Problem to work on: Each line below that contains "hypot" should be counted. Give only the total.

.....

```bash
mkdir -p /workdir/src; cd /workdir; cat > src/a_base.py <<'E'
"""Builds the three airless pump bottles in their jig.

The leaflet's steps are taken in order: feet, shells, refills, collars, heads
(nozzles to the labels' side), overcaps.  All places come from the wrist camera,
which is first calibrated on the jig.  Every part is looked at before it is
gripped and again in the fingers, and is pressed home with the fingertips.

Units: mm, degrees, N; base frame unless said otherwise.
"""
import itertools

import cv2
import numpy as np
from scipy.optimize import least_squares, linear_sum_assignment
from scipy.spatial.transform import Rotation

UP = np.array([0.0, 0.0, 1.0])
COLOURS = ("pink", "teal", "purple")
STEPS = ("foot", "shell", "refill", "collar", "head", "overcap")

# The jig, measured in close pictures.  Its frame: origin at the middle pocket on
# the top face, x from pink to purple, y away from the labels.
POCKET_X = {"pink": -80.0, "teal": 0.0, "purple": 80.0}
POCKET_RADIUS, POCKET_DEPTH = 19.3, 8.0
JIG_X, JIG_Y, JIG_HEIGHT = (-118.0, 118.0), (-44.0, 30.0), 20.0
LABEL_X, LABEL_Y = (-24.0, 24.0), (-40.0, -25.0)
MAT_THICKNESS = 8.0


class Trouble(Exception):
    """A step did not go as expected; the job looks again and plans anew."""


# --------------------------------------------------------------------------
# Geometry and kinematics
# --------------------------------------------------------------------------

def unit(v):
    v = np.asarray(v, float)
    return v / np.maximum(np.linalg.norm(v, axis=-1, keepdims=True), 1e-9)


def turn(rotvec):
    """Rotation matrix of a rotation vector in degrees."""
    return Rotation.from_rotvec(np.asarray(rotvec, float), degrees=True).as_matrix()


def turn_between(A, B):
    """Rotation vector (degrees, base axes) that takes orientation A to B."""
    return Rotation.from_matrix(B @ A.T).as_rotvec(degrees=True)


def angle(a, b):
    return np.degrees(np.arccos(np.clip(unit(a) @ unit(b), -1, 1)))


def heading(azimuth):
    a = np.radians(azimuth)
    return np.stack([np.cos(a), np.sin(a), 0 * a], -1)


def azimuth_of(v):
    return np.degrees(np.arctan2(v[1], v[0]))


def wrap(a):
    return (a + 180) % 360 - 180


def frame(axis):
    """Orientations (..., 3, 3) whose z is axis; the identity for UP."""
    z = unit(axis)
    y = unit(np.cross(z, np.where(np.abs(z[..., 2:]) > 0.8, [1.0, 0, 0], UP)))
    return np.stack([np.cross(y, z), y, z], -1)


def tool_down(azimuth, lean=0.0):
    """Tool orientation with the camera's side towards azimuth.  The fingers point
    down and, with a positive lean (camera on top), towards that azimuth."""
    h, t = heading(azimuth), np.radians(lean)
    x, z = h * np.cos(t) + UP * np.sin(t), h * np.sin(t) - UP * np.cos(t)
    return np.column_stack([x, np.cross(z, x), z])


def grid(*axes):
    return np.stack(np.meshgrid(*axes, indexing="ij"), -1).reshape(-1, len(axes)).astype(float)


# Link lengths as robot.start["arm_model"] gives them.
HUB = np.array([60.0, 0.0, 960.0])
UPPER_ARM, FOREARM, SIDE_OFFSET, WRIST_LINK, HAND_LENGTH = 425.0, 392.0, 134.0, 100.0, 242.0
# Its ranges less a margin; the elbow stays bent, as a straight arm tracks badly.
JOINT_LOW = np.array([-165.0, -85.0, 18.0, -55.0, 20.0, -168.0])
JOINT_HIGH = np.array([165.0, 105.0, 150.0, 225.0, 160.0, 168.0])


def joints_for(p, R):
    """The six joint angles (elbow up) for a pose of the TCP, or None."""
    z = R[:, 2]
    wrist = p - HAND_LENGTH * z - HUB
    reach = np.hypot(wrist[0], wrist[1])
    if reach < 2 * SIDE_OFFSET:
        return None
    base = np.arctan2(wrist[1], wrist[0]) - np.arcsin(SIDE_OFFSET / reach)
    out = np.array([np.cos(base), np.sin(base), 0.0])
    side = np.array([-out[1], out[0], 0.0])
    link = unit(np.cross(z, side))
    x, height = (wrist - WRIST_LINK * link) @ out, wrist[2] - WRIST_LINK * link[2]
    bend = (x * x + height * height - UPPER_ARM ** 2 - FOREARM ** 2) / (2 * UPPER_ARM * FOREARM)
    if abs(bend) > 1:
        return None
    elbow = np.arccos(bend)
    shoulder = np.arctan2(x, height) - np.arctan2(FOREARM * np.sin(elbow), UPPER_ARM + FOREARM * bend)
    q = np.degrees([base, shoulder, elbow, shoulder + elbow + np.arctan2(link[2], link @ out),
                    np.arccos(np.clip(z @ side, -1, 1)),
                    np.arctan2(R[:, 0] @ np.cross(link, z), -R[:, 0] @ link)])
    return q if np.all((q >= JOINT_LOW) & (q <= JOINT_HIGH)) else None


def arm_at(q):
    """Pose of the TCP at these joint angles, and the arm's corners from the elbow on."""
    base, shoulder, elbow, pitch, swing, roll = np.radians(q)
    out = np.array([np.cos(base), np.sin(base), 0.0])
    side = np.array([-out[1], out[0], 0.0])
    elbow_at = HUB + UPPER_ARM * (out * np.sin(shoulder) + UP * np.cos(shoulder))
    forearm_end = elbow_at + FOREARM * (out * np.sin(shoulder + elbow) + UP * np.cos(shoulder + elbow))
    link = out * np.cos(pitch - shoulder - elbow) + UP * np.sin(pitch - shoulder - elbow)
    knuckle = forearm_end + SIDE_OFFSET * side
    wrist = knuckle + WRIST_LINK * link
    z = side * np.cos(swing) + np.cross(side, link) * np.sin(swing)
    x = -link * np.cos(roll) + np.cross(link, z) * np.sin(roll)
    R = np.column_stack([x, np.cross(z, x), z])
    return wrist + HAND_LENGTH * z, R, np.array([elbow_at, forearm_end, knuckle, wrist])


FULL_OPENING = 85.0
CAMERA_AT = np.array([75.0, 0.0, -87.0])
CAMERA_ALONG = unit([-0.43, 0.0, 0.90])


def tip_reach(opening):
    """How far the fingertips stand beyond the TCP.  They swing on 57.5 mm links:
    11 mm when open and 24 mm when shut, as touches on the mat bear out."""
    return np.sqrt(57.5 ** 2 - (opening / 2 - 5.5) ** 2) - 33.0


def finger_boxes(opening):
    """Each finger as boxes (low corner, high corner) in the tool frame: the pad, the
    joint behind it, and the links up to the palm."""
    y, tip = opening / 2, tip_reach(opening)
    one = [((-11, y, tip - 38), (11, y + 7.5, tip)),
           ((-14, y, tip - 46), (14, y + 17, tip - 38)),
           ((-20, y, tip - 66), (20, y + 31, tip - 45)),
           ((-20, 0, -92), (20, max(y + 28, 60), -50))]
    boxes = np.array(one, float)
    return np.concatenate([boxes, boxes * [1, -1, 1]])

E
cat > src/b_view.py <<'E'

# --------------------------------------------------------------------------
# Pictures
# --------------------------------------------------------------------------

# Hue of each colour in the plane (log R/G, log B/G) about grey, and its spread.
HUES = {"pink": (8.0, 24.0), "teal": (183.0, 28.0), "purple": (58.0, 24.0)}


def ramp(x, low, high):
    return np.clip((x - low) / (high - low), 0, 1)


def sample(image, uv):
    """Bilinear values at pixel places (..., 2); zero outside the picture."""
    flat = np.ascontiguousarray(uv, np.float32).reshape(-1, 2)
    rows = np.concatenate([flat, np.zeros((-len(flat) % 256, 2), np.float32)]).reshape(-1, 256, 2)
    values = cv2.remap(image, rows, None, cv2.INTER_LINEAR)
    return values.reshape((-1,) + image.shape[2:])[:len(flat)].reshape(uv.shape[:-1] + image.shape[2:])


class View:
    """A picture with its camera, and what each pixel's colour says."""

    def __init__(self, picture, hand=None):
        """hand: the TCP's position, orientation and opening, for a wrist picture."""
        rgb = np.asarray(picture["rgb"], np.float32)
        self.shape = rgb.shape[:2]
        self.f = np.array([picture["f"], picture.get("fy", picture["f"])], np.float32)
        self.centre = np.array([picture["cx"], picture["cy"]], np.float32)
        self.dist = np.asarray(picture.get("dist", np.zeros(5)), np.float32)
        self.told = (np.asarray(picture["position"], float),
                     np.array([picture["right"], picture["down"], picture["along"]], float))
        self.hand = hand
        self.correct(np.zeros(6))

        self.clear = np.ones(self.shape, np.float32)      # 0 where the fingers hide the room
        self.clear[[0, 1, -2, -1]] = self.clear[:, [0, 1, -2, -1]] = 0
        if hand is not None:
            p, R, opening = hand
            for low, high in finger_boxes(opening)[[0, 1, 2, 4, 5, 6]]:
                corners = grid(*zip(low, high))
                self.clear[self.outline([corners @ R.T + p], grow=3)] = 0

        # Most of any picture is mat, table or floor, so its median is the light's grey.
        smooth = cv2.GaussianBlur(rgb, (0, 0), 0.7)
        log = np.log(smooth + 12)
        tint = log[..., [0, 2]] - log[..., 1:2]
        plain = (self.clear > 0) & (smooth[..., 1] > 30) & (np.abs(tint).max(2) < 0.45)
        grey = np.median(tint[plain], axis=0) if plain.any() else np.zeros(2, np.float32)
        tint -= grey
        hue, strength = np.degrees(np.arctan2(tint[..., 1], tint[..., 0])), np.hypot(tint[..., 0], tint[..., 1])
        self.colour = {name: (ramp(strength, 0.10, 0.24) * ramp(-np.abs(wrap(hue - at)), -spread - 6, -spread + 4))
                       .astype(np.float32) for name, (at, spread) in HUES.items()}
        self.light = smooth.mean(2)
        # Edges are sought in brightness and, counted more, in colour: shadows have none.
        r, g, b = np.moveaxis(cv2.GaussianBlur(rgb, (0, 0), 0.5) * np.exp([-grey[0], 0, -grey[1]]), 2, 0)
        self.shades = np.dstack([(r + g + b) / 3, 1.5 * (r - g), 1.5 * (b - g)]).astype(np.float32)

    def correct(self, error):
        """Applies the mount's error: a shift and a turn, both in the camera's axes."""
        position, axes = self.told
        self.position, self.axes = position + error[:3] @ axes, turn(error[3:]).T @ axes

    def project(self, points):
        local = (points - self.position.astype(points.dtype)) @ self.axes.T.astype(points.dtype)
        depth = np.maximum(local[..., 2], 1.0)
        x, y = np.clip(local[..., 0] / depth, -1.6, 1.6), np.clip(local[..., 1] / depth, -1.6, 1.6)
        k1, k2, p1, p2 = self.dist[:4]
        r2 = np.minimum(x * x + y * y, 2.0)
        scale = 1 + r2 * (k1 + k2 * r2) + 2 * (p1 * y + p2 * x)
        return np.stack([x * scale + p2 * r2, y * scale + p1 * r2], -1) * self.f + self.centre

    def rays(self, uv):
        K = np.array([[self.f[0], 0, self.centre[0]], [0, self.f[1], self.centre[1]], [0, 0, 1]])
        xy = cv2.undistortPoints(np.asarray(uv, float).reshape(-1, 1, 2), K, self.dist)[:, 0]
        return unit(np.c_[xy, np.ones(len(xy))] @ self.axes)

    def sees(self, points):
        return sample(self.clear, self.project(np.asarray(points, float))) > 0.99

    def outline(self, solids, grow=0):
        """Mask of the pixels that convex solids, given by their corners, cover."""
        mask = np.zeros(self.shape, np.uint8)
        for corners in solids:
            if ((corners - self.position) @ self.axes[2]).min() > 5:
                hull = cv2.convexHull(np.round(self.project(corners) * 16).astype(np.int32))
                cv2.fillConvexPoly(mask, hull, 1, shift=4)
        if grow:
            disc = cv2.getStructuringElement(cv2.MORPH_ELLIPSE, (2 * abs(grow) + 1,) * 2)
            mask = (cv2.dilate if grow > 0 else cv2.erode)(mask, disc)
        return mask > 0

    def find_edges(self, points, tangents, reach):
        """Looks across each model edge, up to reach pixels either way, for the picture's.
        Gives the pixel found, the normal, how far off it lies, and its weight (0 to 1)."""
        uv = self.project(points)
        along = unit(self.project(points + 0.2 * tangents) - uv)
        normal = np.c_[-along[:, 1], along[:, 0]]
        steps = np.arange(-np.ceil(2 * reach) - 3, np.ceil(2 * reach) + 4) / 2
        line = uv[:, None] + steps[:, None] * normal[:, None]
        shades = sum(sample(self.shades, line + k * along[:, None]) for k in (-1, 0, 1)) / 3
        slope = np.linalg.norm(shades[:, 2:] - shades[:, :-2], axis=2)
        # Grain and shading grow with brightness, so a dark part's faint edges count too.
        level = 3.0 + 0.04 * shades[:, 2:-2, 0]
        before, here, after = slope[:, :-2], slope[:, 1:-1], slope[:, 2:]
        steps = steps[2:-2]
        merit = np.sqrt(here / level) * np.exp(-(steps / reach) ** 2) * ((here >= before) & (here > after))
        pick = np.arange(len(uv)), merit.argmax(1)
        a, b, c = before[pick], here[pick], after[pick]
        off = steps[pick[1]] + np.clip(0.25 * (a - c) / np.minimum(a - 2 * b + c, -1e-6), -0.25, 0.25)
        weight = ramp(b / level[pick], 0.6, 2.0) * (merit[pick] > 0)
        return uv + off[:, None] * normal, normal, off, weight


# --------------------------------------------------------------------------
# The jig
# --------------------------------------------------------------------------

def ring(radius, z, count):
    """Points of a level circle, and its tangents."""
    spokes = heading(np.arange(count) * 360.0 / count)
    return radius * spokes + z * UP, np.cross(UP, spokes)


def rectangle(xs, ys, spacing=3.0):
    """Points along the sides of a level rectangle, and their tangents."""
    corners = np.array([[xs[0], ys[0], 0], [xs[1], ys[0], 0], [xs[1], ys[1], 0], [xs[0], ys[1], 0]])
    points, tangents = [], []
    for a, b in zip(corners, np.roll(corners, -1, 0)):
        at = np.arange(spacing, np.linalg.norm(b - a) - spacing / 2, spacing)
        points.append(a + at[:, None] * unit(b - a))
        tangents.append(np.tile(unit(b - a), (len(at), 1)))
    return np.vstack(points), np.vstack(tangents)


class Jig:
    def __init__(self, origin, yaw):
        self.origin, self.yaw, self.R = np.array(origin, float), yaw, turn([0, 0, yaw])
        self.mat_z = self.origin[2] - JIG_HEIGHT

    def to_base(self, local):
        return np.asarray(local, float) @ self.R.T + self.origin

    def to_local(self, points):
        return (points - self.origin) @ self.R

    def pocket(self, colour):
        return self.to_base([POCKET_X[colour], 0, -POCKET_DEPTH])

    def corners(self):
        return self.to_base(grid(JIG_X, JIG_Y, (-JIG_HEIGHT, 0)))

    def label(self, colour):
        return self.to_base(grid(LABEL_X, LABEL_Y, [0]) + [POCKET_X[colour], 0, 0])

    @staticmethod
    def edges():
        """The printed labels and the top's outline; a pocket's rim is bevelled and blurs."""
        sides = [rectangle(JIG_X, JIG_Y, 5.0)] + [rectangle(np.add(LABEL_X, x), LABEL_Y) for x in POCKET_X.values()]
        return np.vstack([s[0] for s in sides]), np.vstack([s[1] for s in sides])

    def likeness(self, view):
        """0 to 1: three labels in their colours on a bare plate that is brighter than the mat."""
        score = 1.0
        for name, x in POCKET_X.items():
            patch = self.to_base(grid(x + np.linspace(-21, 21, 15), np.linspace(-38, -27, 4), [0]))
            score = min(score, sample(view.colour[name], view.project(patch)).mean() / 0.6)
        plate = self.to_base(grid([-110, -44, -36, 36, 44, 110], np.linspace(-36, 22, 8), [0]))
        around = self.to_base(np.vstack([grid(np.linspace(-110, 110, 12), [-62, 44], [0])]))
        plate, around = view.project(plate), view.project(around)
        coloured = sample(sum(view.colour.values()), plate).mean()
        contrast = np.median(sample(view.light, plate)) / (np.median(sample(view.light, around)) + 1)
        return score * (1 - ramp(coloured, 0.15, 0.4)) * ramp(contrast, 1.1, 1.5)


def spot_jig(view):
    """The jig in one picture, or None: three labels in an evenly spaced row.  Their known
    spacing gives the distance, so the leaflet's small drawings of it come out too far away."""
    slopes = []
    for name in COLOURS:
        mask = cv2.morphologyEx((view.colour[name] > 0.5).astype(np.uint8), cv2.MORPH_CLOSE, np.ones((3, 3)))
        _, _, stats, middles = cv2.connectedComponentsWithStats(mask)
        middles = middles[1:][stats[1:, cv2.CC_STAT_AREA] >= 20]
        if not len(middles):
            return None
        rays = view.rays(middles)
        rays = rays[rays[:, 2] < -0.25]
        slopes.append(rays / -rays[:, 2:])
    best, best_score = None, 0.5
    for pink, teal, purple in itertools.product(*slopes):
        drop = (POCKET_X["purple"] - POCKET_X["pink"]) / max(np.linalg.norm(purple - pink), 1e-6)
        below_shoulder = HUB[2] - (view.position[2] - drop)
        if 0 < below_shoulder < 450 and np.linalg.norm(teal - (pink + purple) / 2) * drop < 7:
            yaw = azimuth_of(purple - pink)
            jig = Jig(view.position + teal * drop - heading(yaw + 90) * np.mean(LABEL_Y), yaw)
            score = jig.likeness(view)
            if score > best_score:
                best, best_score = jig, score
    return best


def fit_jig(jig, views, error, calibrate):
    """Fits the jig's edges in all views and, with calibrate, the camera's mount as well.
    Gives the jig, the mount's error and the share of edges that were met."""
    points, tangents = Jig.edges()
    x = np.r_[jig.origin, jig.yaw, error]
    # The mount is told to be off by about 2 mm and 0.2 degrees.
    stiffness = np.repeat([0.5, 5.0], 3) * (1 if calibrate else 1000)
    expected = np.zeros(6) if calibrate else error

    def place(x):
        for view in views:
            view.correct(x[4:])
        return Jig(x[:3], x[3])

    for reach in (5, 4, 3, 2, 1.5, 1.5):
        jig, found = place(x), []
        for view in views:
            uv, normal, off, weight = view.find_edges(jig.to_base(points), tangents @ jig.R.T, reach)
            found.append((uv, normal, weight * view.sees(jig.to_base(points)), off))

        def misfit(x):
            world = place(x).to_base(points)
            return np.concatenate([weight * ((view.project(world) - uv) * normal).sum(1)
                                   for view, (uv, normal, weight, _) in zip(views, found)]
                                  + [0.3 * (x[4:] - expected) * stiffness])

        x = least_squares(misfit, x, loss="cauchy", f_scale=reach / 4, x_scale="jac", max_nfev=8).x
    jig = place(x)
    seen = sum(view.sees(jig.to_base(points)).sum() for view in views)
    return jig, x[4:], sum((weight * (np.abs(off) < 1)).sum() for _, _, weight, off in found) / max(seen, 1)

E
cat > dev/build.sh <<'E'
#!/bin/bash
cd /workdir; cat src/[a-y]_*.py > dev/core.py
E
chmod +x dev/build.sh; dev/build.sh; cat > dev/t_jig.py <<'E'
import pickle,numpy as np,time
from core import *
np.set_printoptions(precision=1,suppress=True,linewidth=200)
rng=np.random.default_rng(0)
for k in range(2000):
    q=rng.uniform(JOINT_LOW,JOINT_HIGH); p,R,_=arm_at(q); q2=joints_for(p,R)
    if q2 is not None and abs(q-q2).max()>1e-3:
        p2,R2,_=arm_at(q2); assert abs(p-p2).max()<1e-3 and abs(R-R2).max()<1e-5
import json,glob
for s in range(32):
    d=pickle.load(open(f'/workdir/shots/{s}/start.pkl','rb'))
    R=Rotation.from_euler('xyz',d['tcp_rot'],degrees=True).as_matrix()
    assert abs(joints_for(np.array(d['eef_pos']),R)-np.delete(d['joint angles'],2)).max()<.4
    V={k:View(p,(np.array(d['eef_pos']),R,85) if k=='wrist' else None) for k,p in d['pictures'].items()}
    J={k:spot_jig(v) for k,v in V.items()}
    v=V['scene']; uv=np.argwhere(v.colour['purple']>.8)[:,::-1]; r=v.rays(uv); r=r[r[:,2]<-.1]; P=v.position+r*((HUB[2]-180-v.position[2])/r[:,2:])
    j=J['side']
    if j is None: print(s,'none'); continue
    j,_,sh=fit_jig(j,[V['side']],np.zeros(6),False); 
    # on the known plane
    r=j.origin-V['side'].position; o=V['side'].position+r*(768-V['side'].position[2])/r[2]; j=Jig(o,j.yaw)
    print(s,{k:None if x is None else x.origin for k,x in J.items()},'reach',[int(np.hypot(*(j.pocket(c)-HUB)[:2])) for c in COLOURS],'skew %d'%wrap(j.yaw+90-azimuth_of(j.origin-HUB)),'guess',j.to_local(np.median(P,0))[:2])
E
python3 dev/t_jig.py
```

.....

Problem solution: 3